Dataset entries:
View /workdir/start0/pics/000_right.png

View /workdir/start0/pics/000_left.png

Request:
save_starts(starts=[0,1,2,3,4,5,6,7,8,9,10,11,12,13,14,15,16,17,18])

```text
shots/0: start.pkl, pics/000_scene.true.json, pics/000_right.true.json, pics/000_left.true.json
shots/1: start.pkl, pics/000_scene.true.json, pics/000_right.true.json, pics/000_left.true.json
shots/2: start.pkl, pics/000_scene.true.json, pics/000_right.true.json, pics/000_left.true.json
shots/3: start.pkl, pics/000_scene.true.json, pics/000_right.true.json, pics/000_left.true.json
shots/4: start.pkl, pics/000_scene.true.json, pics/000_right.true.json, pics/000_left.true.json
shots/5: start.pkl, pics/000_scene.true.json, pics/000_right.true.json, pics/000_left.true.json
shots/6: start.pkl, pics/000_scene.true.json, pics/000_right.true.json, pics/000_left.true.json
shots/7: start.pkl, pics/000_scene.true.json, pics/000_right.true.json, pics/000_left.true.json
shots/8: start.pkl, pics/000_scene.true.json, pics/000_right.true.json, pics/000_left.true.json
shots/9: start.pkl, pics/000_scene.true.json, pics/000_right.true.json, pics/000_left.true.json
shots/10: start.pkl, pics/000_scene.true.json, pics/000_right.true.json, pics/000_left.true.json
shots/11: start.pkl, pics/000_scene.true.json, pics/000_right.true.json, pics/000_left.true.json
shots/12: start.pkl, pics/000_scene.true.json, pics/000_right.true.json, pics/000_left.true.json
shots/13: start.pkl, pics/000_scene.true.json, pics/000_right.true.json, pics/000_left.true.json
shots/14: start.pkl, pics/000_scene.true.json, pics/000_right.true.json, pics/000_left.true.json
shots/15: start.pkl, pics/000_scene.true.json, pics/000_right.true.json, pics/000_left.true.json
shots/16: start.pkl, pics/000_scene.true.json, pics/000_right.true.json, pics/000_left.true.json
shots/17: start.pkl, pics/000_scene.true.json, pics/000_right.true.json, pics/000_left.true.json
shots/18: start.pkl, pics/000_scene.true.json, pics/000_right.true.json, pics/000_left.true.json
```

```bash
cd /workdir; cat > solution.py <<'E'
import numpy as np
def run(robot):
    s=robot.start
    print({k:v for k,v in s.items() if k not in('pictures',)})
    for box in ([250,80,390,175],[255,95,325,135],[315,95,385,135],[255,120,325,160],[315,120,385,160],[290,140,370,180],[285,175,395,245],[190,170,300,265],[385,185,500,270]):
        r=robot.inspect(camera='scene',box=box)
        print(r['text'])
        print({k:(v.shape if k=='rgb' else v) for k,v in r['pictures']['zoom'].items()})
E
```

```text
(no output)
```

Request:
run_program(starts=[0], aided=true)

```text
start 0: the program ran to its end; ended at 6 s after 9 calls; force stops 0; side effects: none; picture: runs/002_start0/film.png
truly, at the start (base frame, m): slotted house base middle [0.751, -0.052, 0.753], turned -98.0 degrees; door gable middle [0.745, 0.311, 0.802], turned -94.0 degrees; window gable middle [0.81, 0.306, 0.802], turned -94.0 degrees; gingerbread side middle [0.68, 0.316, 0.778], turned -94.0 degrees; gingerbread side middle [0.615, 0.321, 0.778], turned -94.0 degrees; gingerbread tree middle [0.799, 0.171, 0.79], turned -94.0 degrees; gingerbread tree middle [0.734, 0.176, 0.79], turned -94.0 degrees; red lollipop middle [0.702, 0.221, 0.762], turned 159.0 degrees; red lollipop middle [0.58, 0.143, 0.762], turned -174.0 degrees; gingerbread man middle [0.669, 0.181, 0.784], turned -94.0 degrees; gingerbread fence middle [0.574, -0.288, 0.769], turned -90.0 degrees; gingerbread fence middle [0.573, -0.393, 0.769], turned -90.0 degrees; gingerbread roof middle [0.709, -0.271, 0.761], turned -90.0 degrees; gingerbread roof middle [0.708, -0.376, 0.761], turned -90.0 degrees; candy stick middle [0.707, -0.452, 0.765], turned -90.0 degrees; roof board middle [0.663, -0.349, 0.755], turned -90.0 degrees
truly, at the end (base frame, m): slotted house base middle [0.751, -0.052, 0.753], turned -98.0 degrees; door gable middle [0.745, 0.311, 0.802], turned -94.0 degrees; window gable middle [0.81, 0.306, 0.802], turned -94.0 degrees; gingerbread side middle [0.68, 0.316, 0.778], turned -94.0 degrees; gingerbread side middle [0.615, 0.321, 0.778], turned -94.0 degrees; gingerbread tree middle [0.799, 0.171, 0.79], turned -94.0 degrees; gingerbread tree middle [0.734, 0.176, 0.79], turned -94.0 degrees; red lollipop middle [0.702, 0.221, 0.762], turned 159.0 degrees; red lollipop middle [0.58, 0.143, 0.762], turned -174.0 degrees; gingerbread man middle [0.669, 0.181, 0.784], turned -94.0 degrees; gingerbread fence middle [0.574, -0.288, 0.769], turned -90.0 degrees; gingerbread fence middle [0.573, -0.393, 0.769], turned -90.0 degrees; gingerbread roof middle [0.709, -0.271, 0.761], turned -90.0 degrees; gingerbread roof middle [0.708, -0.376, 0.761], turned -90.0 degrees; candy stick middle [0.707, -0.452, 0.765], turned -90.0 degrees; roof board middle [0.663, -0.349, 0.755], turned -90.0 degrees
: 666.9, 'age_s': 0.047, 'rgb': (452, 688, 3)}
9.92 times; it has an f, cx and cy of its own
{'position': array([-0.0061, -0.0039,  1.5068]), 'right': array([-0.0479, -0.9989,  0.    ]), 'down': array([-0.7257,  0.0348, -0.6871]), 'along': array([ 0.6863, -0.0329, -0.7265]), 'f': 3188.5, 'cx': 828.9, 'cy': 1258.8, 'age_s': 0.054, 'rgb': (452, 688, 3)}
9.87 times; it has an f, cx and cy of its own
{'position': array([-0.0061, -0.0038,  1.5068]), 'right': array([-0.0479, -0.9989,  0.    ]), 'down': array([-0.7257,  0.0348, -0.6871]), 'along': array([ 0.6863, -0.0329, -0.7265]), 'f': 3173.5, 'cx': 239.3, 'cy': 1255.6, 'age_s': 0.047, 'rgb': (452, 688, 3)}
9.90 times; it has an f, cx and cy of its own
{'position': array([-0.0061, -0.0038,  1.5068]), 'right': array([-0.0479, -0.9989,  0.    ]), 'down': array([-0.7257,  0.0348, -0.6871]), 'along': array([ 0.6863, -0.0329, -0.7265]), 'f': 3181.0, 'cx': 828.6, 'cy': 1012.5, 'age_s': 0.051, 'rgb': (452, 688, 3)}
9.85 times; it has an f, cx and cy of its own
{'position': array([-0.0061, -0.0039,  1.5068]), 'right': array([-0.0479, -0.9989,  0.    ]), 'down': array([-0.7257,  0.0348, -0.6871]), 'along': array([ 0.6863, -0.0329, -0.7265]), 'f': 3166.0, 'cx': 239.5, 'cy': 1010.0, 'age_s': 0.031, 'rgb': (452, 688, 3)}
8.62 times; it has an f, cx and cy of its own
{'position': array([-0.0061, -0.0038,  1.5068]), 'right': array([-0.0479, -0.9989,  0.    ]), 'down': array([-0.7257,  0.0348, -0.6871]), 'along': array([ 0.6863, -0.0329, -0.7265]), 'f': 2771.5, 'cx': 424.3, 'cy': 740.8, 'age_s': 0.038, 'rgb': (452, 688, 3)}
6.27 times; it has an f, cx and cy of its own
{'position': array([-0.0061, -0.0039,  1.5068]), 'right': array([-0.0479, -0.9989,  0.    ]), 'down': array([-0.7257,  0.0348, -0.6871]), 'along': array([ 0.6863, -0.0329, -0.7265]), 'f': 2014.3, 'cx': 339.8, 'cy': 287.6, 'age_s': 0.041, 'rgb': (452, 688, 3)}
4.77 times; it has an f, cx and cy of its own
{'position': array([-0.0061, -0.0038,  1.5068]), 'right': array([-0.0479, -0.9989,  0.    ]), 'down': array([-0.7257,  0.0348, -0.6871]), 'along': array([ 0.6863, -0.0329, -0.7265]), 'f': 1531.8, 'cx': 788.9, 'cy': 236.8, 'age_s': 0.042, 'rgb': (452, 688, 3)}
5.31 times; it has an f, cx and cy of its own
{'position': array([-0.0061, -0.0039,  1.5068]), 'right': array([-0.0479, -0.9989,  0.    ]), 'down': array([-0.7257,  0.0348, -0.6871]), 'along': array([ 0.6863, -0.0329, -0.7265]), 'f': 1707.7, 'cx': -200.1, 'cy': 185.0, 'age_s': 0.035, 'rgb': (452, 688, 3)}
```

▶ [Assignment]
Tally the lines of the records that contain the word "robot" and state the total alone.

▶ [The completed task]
3